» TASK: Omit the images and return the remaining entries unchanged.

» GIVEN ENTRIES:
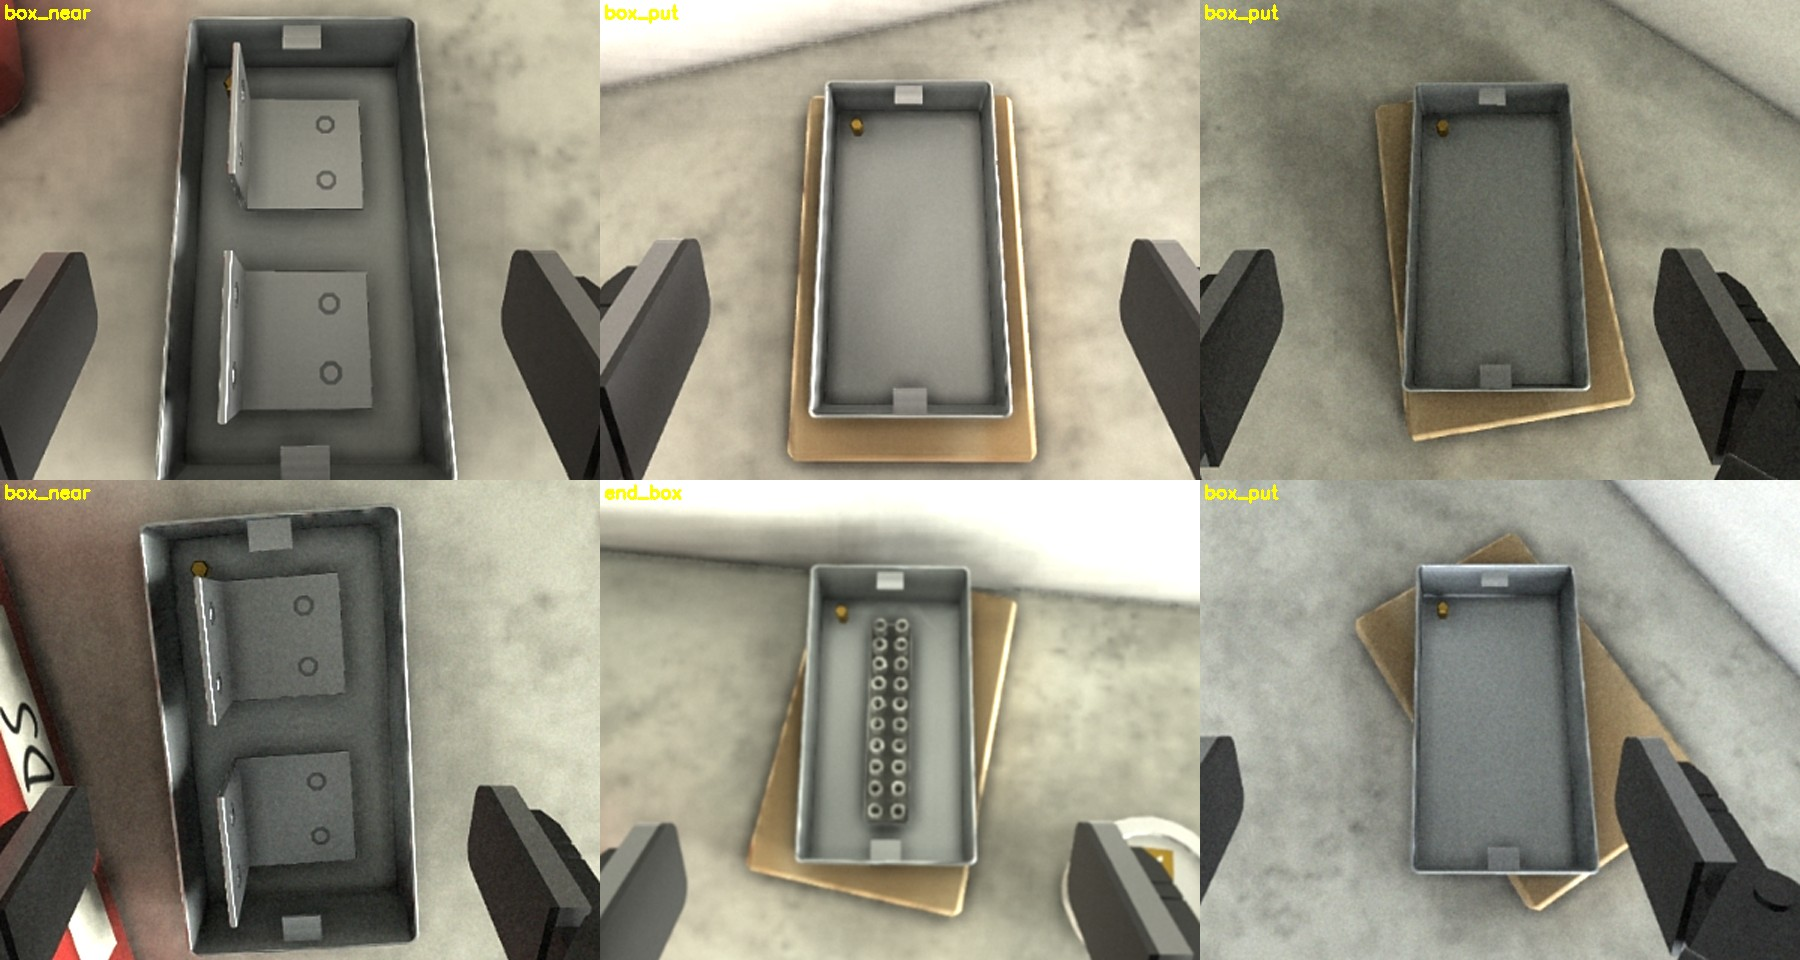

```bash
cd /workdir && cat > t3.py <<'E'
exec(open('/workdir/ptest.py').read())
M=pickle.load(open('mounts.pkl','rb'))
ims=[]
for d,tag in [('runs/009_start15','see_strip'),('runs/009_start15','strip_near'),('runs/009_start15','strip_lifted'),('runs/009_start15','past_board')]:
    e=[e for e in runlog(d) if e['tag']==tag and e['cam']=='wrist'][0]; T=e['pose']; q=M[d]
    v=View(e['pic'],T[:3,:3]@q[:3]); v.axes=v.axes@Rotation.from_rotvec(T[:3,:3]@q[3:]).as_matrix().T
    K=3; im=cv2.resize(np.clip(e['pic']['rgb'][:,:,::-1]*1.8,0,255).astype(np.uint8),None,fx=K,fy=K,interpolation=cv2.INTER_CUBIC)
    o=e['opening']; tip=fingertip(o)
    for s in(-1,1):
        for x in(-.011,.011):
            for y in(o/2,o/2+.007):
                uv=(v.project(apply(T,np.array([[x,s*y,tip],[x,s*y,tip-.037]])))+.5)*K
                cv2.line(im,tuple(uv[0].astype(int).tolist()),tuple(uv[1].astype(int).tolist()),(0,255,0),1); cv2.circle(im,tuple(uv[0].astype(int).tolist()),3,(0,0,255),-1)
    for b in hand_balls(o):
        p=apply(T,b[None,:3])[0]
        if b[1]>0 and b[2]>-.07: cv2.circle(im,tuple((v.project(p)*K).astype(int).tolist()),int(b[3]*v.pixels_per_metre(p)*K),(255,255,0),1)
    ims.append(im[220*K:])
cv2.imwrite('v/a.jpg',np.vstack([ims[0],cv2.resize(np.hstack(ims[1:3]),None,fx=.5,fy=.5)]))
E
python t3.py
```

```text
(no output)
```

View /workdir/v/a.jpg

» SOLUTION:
```bash
cd /workdir && cat > t3.py <<'E'
exec(open('/workdir/ptest.py').read())
M=pickle.load(open('mounts.pkl','rb'))
ims=[]
for d,tag in [('runs/009_start15','see_strip'),('runs/009_start15','strip_near'),('runs/009_start15','strip_lifted'),('runs/009_start15','past_board')]:
    e=[e for e in runlog(d) if e['tag']==tag and e['cam']=='wrist'][0]; T=e['pose']; q=M[d]
    v=View(e['pic'],T[:3,:3]@q[:3]); v.axes=v.axes@Rotation.from_rotvec(T[:3,:3]@q[3:]).as_matrix().T
    K=3; im=cv2.resize(np.clip(e['pic']['rgb'][:,:,::-1]*1.8,0,255).astype(np.uint8),None,fx=K,fy=K,interpolation=cv2.INTER_CUBIC)
    o=e['opening']; tip=fingertip(o)
    for s in(-1,1):
        for x in(-.011,.011):
            for y in(o/2,o/2+.007):
                uv=(v.project(apply(T,np.array([[x,s*y,tip],[x,s*y,tip-.037]])))+.5)*K
                cv2.line(im,tuple(uv[0].astype(int).tolist()),tuple(uv[1].astype(int).tolist()),(0,255,0),1); cv2.circle(im,tuple(uv[0].astype(int).tolist()),3,(0,0,255),-1)
    for b in hand_balls(o):
        p=apply(T,b[None,:3])[0]
        if b[1]>0 and b[2]>-.07: cv2.circle(im,tuple((v.project(p)*K).astype(int).tolist()),int(b[3]*v.pixels_per_metre(p)*K),(255,255,0),1)
    ims.append(im[220*K:])
cv2.imwrite('v/a.jpg',np.vstack([ims[0],cv2.resize(np.hstack(ims[1:3]),None,fx=.5,fy=.5)]))
E
python t3.py
```

```text
(no output)
```

View /workdir/v/a.jpg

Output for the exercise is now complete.